|The PSG1 (Präzisionsscharfschützengewehr 1) Precision Sniper Rifle. This appears to be the standard by which other semi-automatic sniper rifles are measured. Ringing up at roughly $10,000 U.S. when they were still importable, the PSG-1 is a rifle system that if in your HK collection would rank you with the best. |
Sporting a 25.6 inch cold hammer forged polygonal rifled barrel, the PSG1 has a strengthened receiver to minimize torque, the famous (and heavy) PSG1 fully adjustable buttstock, and a clip on trigger group with wooden handle adjustable for hand size. The gun comes as a package in an aluminum case as pictured below.

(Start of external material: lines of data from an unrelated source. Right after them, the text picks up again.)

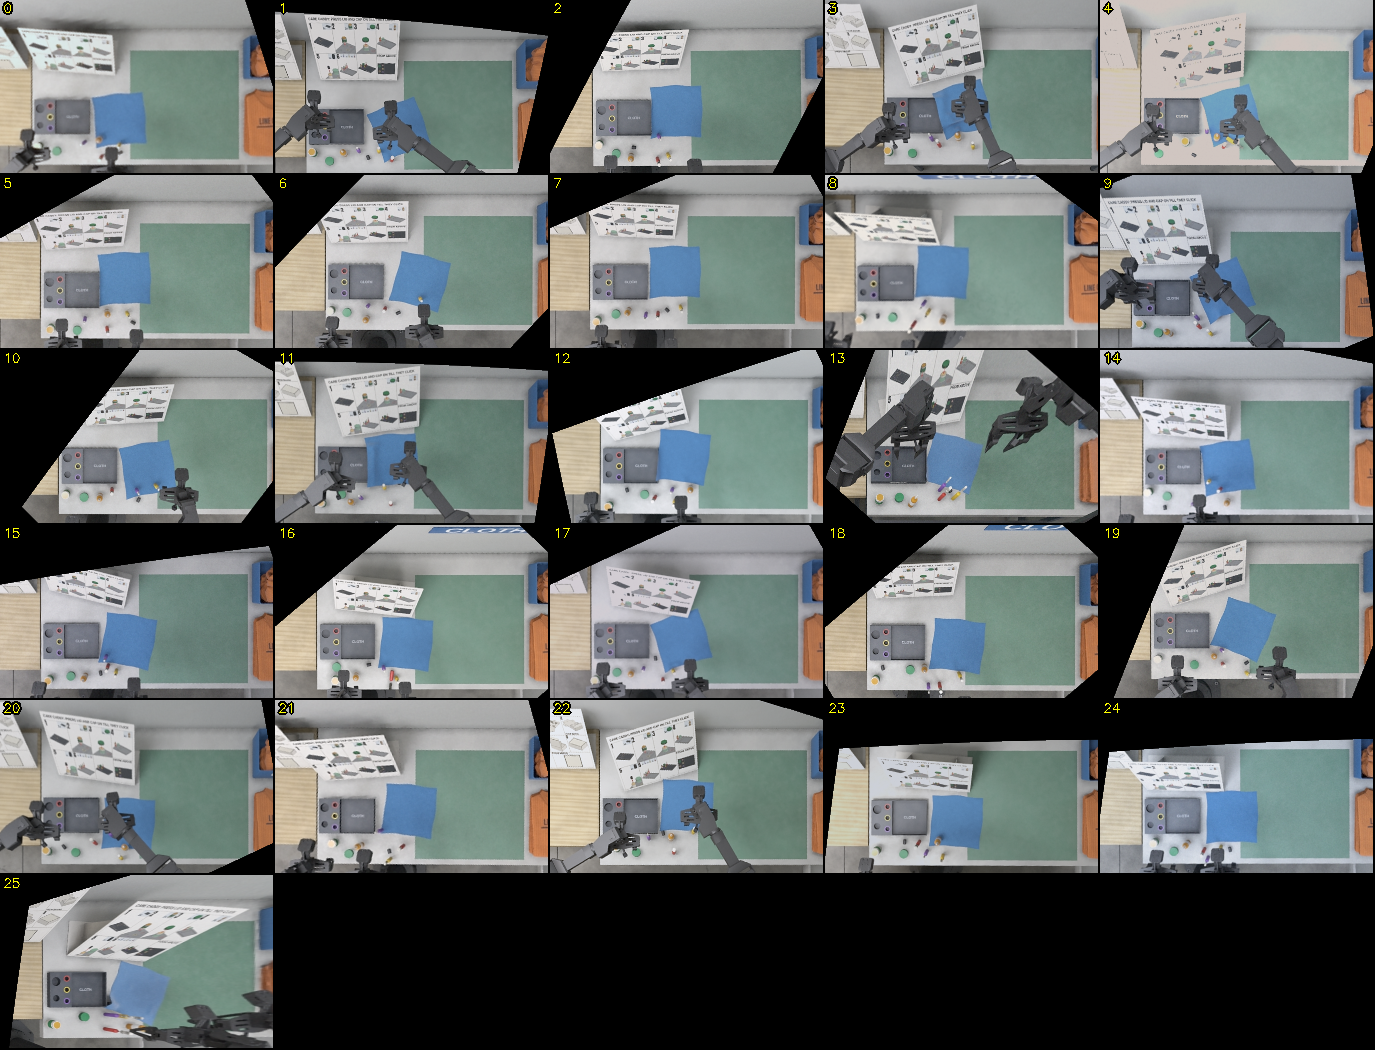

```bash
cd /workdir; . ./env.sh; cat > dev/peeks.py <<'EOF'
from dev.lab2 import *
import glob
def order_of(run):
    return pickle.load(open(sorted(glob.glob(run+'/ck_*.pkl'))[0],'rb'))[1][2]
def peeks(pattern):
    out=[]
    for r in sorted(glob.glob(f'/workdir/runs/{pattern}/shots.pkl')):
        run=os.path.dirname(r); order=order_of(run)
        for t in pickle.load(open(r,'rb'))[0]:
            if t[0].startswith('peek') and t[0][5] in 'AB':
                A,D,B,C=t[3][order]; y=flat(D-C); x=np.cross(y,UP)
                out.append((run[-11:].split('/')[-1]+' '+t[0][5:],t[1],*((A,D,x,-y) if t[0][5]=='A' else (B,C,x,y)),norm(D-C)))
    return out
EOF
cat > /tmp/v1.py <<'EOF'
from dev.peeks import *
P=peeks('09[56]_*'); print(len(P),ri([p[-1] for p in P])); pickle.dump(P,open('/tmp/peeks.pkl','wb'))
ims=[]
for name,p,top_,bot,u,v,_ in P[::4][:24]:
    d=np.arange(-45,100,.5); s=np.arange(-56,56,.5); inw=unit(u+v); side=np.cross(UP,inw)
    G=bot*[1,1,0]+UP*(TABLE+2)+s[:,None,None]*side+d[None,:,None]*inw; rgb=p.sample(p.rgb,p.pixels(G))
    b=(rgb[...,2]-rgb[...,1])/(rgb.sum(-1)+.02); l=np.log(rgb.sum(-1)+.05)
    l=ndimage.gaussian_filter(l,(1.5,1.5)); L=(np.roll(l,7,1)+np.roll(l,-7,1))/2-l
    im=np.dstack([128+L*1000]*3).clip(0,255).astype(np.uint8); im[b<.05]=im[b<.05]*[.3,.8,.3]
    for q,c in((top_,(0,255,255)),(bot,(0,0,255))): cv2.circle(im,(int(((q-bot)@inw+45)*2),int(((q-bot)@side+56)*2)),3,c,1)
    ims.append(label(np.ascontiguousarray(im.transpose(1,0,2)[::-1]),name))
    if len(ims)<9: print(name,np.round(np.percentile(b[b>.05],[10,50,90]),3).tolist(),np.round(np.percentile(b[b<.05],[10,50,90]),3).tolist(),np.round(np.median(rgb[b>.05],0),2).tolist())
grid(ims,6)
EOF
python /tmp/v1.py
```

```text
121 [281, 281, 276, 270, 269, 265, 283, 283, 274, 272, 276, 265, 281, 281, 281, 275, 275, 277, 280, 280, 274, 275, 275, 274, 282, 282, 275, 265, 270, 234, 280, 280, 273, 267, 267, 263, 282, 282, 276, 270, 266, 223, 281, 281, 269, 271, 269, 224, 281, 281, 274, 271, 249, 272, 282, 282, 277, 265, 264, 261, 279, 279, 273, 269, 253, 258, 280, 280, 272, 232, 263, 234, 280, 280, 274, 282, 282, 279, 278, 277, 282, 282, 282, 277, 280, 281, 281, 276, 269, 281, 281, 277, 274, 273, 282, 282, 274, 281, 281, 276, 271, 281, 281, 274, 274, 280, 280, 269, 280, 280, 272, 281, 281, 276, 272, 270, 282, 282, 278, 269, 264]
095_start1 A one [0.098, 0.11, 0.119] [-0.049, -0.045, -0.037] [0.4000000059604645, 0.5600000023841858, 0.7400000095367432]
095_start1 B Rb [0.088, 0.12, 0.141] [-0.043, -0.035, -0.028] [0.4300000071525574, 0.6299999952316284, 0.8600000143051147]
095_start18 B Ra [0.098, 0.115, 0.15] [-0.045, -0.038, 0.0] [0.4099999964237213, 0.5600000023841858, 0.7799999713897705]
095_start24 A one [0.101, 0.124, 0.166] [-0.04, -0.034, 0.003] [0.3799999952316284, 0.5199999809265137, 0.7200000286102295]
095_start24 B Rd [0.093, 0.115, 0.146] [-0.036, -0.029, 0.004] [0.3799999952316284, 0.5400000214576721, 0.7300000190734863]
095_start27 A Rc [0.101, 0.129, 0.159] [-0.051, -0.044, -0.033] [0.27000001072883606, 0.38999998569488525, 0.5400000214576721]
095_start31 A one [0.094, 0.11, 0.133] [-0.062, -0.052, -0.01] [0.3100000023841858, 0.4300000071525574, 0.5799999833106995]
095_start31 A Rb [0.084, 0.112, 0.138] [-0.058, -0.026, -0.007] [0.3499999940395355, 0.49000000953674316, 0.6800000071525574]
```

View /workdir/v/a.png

The Garbini tripod is the final accessory, though many also came with a bipod.
For optics, the PSG1 uses a permanently mounted Hensoldt 6 x 42 with lighted ranging reticle for distances to 600 m. This gun is not for the slight of build. The rifle weighs nearly 18 lbs. It is sometimes incorrectly mentioned that the PSG1 was featured in the movie Sniper, being carried by Billy Zane. It is not.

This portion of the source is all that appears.